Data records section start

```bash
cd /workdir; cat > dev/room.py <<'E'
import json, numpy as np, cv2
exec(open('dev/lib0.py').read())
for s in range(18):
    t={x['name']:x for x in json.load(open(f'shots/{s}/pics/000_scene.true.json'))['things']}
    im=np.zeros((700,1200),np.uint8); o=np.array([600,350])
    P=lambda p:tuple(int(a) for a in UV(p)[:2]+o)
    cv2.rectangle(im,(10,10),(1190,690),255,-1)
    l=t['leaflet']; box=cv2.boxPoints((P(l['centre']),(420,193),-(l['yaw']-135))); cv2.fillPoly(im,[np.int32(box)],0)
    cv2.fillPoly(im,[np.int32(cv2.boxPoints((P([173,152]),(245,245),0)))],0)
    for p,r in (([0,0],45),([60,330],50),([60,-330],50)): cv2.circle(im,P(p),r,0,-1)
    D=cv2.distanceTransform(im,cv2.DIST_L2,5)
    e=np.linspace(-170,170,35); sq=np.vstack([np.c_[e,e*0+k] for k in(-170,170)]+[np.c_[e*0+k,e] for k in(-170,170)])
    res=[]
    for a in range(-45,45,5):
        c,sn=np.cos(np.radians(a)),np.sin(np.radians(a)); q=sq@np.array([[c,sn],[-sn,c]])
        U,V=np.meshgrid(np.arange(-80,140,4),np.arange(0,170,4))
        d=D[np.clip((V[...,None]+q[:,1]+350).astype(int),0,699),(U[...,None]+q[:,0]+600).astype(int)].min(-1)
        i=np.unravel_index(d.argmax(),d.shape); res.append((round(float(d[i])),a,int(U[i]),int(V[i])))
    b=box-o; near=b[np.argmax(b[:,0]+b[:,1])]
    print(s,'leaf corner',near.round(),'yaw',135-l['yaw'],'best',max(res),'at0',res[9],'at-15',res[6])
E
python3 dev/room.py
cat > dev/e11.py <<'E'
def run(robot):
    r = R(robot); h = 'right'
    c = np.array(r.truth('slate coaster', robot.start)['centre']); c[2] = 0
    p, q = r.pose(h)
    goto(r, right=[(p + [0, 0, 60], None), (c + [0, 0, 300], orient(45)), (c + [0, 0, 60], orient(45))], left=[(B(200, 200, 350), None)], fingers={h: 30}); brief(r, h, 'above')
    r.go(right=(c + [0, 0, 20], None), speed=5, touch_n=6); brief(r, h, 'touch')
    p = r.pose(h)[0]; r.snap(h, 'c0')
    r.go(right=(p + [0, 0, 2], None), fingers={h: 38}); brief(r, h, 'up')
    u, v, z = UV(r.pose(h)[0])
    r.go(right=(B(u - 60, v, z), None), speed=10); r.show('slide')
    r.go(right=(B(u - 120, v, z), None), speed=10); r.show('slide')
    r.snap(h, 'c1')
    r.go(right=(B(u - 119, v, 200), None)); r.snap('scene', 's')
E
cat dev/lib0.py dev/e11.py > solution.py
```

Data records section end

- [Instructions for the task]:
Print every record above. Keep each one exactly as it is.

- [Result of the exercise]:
```bash
cd /workdir; cat > dev/room.py <<'E'
import json, numpy as np, cv2
exec(open('dev/lib0.py').read())
for s in range(18):
    t={x['name']:x for x in json.load(open(f'shots/{s}/pics/000_scene.true.json'))['things']}
    im=np.zeros((700,1200),np.uint8); o=np.array([600,350])
    P=lambda p:tuple(int(a) for a in UV(p)[:2]+o)
    cv2.rectangle(im,(10,10),(1190,690),255,-1)
    l=t['leaflet']; box=cv2.boxPoints((P(l['centre']),(420,193),-(l['yaw']-135))); cv2.fillPoly(im,[np.int32(box)],0)
    cv2.fillPoly(im,[np.int32(cv2.boxPoints((P([173,152]),(245,245),0)))],0)
    for p,r in (([0,0],45),([60,330],50),([60,-330],50)): cv2.circle(im,P(p),r,0,-1)
    D=cv2.distanceTransform(im,cv2.DIST_L2,5)
    e=np.linspace(-170,170,35); sq=np.vstack([np.c_[e,e*0+k] for k in(-170,170)]+[np.c_[e*0+k,e] for k in(-170,170)])
    res=[]
    for a in range(-45,45,5):
        c,sn=np.cos(np.radians(a)),np.sin(np.radians(a)); q=sq@np.array([[c,sn],[-sn,c]])
        U,V=np.meshgrid(np.arange(-80,140,4),np.arange(0,170,4))
        d=D[np.clip((V[...,None]+q[:,1]+350).astype(int),0,699),(U[...,None]+q[:,0]+600).astype(int)].min(-1)
        i=np.unravel_index(d.argmax(),d.shape); res.append((round(float(d[i])),a,int(U[i]),int(V[i])))
    b=box-o; near=b[np.argmax(b[:,0]+b[:,1])]
    print(s,'leaf corner',near.round(),'yaw',135-l['yaw'],'best',max(res),'at0',res[9],'at-15',res[6])
E
python3 dev/room.py
cat > dev/e11.py <<'E'
def run(robot):
    r = R(robot); h = 'right'
    c = np.array(r.truth('slate coaster', robot.start)['centre']); c[2] = 0
    p, q = r.pose(h)
    goto(r, right=[(p + [0, 0, 60], None), (c + [0, 0, 300], orient(45)), (c + [0, 0, 60], orient(45))], left=[(B(200, 200, 350), None)], fingers={h: 30}); brief(r, h, 'above')
    r.go(right=(c + [0, 0, 20], None), speed=5, touch_n=6); brief(r, h, 'touch')
    p = r.pose(h)[0]; r.snap(h, 'c0')
    r.go(right=(p + [0, 0, 2], None), fingers={h: 38}); brief(r, h, 'up')
    u, v, z = UV(r.pose(h)[0])
    r.go(right=(B(u - 60, v, z), None), speed=10); r.show('slide')
    r.go(right=(B(u - 120, v, z), None), speed=10); r.show('slide')
    r.snap(h, 'c1')
    r.go(right=(B(u - 119, v, 200), None)); r.snap('scene', 's')
E
cat dev/lib0.py dev/e11.py > solution.py
```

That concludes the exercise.